Pinker also makes some interesting points about the costs of the new approach. First, the flexibility in the definition of groups is multi-level selection’s weakness.

If the two theories really are equivalent, then any advantage of group selection (in this new sense) would have to come from the models’ being more convenient, elegant, simple, transparent, explanatory, or mathematically tractable. Yet by stretching the meaning of “group” beyond its ordinary sense, that’s just what they fail to be. …

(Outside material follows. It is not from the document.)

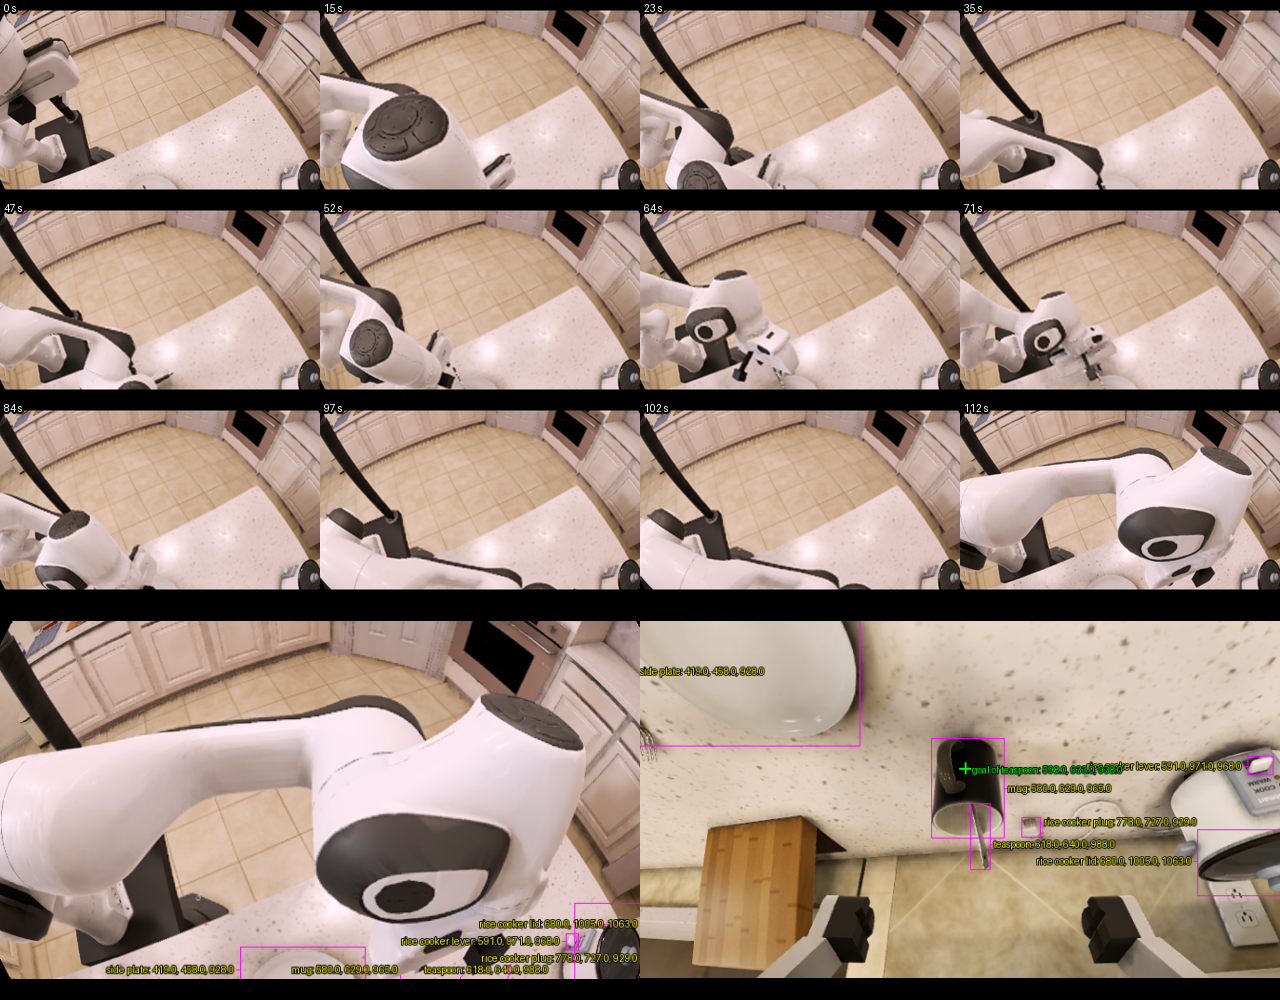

[A] mathematical model that submerges the psychological forces that keep different “groups” together (such as genetic relatedness or mutual sensitivity to altruism), and requires theorists to dig them out from under the equations, is hardly a perspicuous way to analyze sociality (as Coyne points out). In gene-selectionist theories, the theoretical constructs that power the models turn out to be fantastically psychologically important, including sensitivity to kinship, scrutiny of individuals, moralistic emotions elicited by benefits conferred or withheld, and the psychological differentiation of relationships into discrete models corresponding to mutualism, kinship, reciprocity, and dominance.

Pinker also picks up what I consider to be the major reason multilevel selection has not been as broadly accepted as its proponents hope:

Mathematical biologists such as Alan Grafen, Stuart West, Ashleigh Griffin, and Andy Gardner have criticized this formulation because it obfuscates the fact that individuals are still maximizing their genetic fitness: “The fundamental point is that the spread of a gene is determined by its ‘fitness relative to others in the breeding population, and not to others with which it happens to interact.’ … Natural selection selects for a gene if it causes a behavior that leads to that gene increasing in frequency in the population, not some other arbitrarily defined scale such as social partners.”

This point can be drawn out through examining some of the similarities between the cooperation identified in a multilevel selection framework and the way economists look at economic exchange. I will offer some more thoughts on this in my next post on group selection.

*As an aside, I am deliberately avoiding the cultural group selection issue for the moment.